Um wirklich zu verstehen, weshalb der erste Golf – dieser kubische, klare, kompakte Volkswagen – bei seinem Debüt vor 38 Jahren eine Revolution war, muss man zurückblättern in diese Zeit:

Anfang der 70er-Jahre ist plötzlich alles anders. Der Motor arbeitet nicht mehr – wie beim Käfer – hinten, sondern vorn. Gekühlt wird nicht mehr mit Luft, sondern mit Wasser. Und die Zylinderanordnung heißt nicht mehr Boxer, sondern Reihe. Als erstes Modell zeigt der noch von NSU entwickelte und unter dem VW-Label verkaufte K70, dass ein Volkswagen auch mit Frontmotor und Frontantrieb fahrbar ist. Aber der K70 ist nicht mehr als ein Zwischenschritt auf dem Weg in die Zukunft. Die Volkswagen AG nutzt Synergien, verpflanzt Audi-Technik in Volkswagen Modelle und pumpt rund 2,5 Milliarden D-Mark in die produktionstechnischen Grundlagen einer völlig neuen Modellpalette. Das zeigt Wirkung.

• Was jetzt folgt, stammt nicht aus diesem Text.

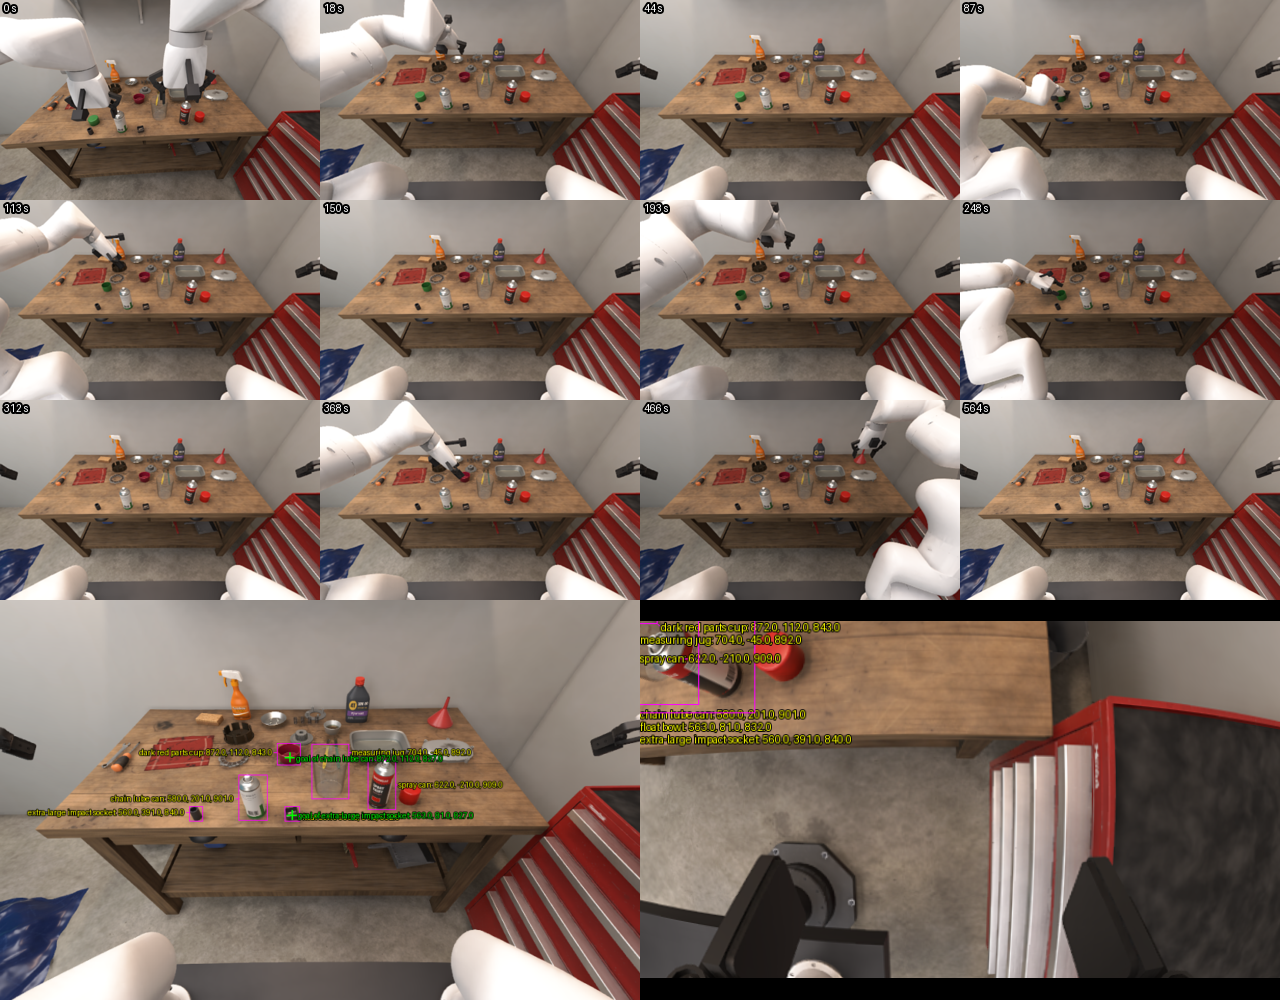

Zuerst ist im Sommer 1973 der Passat an der Reihe. Im Frühjahr 1974 folgt der Scirocco. Kein Mensch ahnt, dass dieses zweitürige Coupé der technische Vorbote des erfolgreichsten deutschen Autos aller Zeiten sein wird. Es ist immer noch Frühjahr, immer noch 1974, als der erste von bislang mehr als 30 Millionen Golf vom Band fährt.

„Draußen” wissen sie noch wenig über das Auto, mit dem sich ein deutsches Wirtschaftswunder wiederholen wird. Es ist die Zeit der Sonntagsfahrverbote und gefährlich geblümter Tapeten an den Wänden. Es ist das Jahr, in dem die Schweden Agnetha, Benny, Björn und Anni-Frid beim Grand Prix d`Eurovision ihre Show abliefern – die Initialzündung einer Weltkarriere. Es ist das Jahr, in dem Deutschland Fußballweltmeister wird, Bundeskanzler Willy Brandt geht und Helmut Schmidt zehn Tage später kommt. Es ist Mai, und Volkswagen präsentiert der internationalen Presse in München den neuen Golf.

Der neue Volkswagen schlägt sofort ein. Die Journalisten sind begeistert. Und die ehemaligen Käfer-Fahrer sind es auch. Das Ur-Design des Design-Großmeisters – Giorgio Giugiaro mit seiner Karosserieschmiede Italdesign – hat den Geschmack der Zeit auf den Punkt getroffen. Bereits 1971 hatte der italienische Superstar seinen Golf-Entwurf vorgestellt. Im neu aufgebauten Designzentrum in Wolfsburg wird er unter der Regie des damaligen Designchef Herbert Schäfer perfektioniert. Bekommt runde statt eckiger Augen und die vielleicht bekannteste C-Säule der Welt. Eine C-Säule die so aussieht, wie sie sich schreibt! Interessant: Als der aktuelle Golf VII entstand, hatte das Team um den Volkswagen Chefdesigner Klaus Bischoff auch einen Golf I im Studio stehen. O-Ton aus dem Team: „C-Säulen waren zuvor ja nur da, weil sie ein Dach getragen haben, aber 1974 waren sie kein Design-Thema. Das wurden sie erst mit dem Golf.”